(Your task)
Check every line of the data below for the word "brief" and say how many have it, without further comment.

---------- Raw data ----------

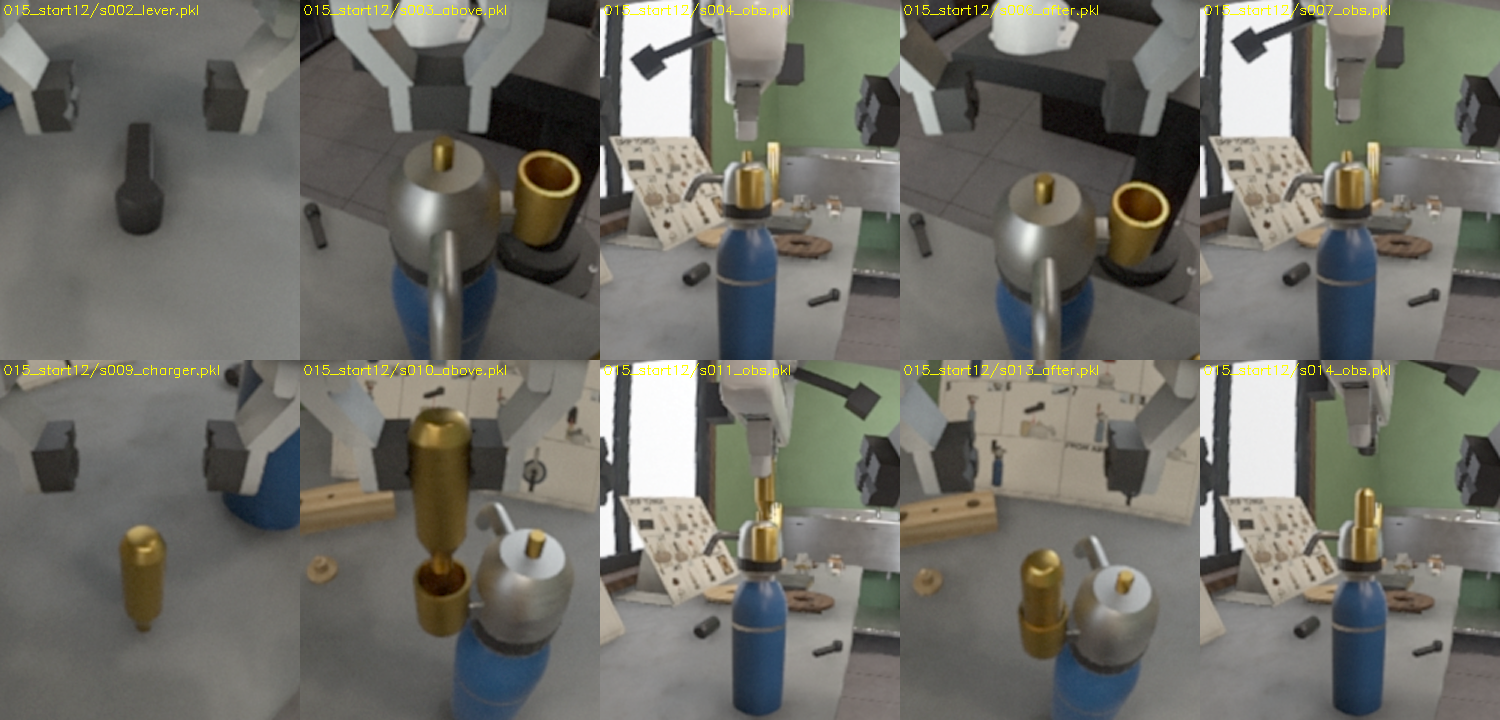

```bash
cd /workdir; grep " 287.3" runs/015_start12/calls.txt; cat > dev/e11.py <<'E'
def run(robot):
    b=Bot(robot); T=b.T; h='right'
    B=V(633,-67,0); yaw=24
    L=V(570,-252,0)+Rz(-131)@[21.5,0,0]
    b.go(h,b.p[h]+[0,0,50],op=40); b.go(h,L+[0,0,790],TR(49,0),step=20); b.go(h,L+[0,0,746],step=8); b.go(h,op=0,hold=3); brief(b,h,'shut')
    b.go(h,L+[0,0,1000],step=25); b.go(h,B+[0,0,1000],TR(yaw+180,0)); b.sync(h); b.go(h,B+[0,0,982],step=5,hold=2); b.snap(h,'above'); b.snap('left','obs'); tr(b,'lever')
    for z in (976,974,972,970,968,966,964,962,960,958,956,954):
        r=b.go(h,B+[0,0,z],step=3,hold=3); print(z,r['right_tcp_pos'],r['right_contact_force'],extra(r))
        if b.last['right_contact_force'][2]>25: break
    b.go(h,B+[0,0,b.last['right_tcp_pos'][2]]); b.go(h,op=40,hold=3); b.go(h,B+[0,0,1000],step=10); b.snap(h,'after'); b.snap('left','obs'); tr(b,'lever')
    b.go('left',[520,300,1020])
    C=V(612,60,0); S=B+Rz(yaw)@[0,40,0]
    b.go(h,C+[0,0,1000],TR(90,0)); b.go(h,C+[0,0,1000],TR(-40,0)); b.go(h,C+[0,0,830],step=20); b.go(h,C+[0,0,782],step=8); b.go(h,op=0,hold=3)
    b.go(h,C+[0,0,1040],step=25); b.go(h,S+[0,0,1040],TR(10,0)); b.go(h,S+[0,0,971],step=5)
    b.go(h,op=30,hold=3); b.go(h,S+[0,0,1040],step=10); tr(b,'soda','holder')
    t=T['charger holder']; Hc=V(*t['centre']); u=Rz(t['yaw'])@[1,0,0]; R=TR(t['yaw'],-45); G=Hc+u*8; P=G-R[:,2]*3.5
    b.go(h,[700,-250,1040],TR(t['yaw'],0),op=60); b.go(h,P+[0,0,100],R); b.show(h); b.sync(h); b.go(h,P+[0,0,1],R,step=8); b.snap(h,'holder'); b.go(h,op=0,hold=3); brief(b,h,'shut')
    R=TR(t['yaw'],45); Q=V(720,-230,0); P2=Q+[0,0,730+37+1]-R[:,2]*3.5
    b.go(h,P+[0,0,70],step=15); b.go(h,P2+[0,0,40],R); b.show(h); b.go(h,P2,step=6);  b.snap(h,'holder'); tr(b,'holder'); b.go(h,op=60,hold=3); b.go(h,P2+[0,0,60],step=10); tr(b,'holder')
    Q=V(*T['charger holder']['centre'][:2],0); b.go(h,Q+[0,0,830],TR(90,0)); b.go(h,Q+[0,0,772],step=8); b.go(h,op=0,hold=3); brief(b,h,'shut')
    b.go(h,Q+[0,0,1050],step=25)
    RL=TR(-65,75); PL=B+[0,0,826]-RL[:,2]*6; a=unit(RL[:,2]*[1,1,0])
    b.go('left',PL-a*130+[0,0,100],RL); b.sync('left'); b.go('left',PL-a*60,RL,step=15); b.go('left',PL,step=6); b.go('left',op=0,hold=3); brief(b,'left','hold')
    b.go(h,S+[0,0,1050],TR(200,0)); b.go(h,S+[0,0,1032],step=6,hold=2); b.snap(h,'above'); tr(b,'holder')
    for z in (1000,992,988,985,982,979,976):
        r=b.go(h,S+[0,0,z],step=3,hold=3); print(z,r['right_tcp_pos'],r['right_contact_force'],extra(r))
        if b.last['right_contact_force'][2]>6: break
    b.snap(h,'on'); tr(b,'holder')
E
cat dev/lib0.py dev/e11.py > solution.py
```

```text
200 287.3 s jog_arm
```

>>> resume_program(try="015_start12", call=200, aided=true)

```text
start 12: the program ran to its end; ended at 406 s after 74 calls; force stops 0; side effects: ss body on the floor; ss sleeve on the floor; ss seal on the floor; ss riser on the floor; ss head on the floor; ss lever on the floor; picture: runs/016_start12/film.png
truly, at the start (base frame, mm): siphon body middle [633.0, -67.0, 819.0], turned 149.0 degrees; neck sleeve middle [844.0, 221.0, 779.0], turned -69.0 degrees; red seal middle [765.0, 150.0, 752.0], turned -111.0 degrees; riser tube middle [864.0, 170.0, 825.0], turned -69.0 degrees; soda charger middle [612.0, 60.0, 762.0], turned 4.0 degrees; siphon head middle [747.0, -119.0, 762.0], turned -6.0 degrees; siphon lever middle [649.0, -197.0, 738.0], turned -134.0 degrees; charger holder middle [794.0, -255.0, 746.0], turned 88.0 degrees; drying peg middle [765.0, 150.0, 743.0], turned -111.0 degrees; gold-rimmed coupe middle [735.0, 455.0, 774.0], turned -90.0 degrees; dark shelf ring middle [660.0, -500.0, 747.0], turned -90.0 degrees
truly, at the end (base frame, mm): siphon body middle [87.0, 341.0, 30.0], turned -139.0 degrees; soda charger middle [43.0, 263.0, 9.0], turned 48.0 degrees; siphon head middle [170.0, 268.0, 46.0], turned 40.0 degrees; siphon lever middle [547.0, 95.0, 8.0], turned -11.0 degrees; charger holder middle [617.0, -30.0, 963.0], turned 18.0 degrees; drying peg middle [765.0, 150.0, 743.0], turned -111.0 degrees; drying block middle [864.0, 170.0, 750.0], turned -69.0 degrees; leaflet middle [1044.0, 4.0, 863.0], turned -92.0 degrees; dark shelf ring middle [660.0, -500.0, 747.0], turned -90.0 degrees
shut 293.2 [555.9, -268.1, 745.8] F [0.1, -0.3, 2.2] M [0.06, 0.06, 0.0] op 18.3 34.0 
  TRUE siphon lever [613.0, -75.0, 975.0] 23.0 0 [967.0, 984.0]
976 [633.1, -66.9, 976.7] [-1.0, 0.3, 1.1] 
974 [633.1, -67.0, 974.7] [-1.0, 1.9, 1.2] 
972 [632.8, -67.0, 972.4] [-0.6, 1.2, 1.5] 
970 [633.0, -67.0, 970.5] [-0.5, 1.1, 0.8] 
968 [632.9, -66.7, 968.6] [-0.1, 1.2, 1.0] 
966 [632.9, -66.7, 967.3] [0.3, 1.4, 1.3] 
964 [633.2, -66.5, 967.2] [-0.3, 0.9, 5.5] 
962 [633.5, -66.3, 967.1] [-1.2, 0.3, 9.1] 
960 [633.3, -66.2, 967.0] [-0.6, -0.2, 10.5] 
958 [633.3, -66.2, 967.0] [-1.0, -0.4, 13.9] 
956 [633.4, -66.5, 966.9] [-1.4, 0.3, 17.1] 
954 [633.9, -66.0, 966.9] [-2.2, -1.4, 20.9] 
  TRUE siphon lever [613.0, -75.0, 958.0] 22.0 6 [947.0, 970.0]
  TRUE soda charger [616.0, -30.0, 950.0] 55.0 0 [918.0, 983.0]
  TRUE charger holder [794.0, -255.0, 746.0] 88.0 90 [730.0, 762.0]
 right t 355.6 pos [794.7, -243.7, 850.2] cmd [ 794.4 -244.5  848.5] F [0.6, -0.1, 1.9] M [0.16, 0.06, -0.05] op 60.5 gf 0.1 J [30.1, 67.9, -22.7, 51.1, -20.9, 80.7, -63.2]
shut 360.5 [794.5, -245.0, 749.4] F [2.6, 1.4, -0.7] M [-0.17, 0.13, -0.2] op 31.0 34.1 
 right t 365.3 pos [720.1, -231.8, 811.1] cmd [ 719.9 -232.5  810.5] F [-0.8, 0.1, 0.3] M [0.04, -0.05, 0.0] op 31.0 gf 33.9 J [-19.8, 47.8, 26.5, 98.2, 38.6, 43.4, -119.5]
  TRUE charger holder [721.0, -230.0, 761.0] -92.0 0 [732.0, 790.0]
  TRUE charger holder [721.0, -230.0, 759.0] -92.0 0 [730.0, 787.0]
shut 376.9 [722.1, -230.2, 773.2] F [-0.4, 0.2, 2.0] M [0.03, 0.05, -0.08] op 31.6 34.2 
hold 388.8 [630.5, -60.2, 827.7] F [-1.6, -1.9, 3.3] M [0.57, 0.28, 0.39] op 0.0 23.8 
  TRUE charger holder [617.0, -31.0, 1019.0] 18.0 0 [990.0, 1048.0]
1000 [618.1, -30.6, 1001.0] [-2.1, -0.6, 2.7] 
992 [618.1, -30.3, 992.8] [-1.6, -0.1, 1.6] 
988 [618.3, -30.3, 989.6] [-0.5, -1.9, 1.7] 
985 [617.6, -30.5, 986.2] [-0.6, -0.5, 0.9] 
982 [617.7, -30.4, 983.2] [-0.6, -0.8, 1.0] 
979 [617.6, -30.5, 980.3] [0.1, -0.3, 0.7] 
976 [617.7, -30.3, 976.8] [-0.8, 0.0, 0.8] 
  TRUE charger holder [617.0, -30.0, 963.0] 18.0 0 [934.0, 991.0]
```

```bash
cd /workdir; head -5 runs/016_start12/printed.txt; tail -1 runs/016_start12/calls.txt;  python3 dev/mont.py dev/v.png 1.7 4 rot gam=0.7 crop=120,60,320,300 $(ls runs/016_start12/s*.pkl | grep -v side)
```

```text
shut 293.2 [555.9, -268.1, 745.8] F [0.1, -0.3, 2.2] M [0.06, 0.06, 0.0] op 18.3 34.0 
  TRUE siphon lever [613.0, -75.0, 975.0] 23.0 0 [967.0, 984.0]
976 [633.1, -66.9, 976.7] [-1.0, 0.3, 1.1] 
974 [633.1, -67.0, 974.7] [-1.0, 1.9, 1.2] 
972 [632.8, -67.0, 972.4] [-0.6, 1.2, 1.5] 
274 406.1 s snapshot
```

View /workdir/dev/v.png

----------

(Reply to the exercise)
4